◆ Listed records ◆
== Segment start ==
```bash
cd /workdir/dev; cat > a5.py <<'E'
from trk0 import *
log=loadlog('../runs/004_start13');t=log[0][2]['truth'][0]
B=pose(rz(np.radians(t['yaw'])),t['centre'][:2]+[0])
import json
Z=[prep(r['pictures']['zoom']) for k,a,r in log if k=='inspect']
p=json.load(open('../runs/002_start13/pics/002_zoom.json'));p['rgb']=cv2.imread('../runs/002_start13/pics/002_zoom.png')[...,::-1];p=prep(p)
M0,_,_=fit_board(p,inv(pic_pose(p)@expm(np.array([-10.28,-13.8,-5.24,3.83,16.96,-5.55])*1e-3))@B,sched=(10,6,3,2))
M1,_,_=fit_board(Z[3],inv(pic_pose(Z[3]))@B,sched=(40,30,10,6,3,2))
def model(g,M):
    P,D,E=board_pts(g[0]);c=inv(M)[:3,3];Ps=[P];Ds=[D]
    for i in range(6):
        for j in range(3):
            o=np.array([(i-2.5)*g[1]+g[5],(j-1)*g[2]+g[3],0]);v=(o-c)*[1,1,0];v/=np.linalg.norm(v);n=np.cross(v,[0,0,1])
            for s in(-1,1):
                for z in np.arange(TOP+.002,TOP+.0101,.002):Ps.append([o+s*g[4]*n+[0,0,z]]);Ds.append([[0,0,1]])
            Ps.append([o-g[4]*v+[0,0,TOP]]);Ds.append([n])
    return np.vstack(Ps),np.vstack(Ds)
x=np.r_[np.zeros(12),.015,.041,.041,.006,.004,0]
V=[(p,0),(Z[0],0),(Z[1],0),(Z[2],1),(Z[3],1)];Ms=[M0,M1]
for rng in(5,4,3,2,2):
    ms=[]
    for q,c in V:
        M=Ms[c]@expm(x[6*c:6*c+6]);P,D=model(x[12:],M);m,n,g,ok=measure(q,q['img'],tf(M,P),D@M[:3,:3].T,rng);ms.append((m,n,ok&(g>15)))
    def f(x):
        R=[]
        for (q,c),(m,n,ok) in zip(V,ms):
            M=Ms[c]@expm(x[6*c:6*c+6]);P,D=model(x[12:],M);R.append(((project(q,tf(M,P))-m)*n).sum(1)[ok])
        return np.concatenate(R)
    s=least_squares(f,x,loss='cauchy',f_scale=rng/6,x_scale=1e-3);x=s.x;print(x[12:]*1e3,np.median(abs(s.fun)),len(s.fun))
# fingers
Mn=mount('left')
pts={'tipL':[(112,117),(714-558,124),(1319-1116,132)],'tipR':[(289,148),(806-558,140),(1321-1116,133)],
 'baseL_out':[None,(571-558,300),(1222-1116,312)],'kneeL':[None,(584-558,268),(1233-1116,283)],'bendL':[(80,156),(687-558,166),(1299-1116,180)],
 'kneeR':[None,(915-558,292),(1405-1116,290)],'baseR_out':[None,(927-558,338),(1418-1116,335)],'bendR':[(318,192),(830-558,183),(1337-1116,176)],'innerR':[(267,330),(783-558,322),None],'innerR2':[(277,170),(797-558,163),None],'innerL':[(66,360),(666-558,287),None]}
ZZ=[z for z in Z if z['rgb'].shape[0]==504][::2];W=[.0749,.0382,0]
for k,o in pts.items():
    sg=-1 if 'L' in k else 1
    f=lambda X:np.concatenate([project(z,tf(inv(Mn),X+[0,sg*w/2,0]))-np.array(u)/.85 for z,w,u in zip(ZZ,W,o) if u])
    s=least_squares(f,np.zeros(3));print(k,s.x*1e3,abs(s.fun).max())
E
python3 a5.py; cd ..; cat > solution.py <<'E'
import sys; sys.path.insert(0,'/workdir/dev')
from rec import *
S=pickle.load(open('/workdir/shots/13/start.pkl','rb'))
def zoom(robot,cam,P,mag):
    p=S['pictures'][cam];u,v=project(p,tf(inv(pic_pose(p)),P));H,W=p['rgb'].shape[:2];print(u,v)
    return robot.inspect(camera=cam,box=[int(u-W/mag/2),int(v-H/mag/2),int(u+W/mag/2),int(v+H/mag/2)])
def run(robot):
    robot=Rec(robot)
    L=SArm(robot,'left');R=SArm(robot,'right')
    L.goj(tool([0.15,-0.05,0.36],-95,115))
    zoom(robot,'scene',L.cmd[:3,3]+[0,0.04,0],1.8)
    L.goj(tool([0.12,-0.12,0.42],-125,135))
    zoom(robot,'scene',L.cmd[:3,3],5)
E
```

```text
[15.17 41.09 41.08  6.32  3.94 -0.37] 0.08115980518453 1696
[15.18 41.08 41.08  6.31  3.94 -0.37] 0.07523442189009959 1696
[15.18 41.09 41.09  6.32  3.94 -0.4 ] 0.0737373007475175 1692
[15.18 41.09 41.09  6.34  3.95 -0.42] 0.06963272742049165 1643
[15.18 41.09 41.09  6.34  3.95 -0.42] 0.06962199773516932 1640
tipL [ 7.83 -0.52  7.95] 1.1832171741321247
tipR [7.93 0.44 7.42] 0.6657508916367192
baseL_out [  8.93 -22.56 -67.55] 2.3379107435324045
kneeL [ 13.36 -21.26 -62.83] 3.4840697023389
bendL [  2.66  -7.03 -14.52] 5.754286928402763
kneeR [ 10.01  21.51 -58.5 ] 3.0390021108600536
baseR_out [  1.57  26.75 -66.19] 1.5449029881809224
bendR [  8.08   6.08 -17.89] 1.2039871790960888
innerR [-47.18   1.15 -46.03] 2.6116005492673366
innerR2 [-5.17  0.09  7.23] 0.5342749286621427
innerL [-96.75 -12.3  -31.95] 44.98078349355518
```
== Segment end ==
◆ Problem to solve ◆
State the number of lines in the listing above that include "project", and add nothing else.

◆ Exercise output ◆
3